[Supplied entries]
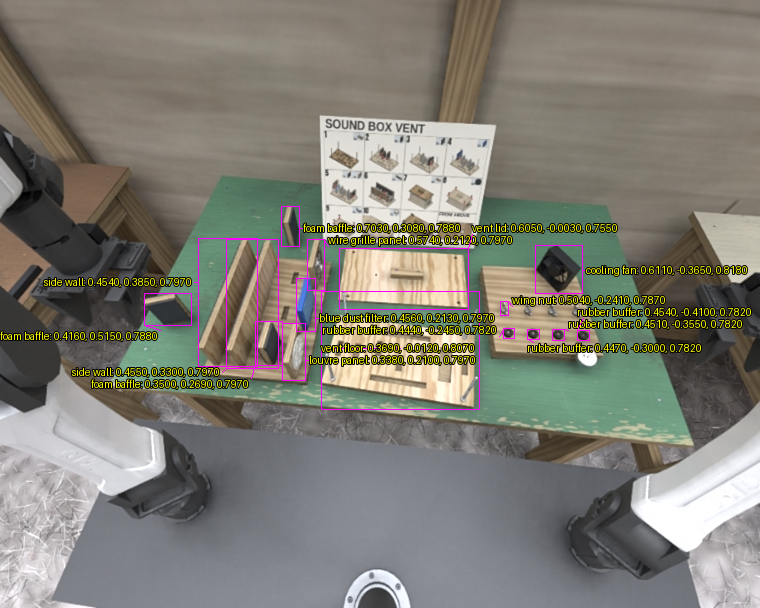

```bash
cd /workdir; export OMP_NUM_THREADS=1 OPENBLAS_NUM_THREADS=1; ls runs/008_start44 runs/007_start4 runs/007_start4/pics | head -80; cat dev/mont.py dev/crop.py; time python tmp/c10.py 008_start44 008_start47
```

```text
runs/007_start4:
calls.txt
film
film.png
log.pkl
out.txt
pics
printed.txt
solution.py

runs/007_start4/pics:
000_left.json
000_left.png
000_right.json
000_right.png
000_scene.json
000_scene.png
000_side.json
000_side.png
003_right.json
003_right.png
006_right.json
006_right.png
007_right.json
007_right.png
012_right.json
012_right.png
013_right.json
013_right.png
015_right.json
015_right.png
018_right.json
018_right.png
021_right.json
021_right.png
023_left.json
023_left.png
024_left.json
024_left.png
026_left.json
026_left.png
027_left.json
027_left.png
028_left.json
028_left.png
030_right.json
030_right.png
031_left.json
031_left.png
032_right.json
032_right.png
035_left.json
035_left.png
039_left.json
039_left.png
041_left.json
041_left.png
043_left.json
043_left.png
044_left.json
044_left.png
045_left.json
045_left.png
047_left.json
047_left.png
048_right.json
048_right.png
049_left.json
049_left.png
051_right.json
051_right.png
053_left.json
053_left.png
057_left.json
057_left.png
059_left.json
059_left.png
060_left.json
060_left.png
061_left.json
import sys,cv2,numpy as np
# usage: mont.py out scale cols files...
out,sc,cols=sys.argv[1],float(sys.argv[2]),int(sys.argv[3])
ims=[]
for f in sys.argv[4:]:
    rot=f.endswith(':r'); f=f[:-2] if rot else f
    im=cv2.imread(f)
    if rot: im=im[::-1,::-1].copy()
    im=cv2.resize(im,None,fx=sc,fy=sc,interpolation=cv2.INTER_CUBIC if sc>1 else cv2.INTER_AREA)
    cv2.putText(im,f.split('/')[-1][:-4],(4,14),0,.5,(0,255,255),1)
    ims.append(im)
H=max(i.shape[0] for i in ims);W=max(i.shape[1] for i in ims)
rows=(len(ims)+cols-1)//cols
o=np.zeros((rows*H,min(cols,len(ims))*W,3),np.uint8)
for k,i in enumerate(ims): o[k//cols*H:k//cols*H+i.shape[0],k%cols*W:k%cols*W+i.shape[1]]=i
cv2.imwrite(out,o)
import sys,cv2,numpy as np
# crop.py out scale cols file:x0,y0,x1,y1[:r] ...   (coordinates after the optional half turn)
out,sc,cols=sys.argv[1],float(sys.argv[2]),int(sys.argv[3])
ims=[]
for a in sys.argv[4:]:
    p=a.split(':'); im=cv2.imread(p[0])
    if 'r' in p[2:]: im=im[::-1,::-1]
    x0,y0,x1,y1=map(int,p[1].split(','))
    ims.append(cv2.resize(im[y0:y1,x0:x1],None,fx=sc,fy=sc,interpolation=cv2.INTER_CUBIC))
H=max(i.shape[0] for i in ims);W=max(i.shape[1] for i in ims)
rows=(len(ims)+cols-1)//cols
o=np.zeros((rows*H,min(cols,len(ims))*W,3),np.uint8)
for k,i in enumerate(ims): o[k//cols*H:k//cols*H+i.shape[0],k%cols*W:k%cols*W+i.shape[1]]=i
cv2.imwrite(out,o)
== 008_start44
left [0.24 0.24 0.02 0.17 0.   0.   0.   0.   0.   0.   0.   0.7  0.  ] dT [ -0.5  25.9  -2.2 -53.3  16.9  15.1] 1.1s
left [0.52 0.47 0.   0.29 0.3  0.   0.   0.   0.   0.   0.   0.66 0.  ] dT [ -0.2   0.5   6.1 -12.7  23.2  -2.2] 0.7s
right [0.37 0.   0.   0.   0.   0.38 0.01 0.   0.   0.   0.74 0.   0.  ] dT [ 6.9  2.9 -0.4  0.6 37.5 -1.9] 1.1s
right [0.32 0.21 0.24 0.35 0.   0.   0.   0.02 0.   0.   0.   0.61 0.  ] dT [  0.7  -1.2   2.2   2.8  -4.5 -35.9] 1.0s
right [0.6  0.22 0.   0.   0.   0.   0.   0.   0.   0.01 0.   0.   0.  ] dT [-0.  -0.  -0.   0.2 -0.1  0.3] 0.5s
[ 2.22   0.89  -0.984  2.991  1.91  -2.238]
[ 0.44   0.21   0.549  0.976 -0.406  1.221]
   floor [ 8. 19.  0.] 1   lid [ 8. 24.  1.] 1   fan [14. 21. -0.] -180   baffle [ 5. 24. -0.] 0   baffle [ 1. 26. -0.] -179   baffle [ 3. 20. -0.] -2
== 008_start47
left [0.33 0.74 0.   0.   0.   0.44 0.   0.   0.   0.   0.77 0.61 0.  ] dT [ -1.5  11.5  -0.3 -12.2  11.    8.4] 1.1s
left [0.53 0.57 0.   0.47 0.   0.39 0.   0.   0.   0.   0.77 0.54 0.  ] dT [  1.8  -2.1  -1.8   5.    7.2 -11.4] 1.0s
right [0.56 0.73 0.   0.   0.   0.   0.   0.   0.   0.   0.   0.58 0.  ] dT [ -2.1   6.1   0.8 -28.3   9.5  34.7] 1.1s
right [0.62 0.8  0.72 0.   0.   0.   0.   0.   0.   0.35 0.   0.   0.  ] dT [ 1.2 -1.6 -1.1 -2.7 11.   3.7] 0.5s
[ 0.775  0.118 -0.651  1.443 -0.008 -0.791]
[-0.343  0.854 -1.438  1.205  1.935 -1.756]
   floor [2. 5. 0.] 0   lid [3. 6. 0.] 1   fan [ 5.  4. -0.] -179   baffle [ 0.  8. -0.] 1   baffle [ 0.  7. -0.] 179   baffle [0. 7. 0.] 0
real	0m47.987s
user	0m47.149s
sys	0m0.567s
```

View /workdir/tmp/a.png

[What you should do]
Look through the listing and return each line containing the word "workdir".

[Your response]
cd /workdir; export OMP_NUM_THREADS=1 OPENBLAS_NUM_THREADS=1; ls runs/008_start44 runs/007_start4 runs/007_start4/pics | head -80; cat dev/mont.py dev/crop.py; time python tmp/c10.py 008_start44 008_start47
View /workdir/tmp/a.png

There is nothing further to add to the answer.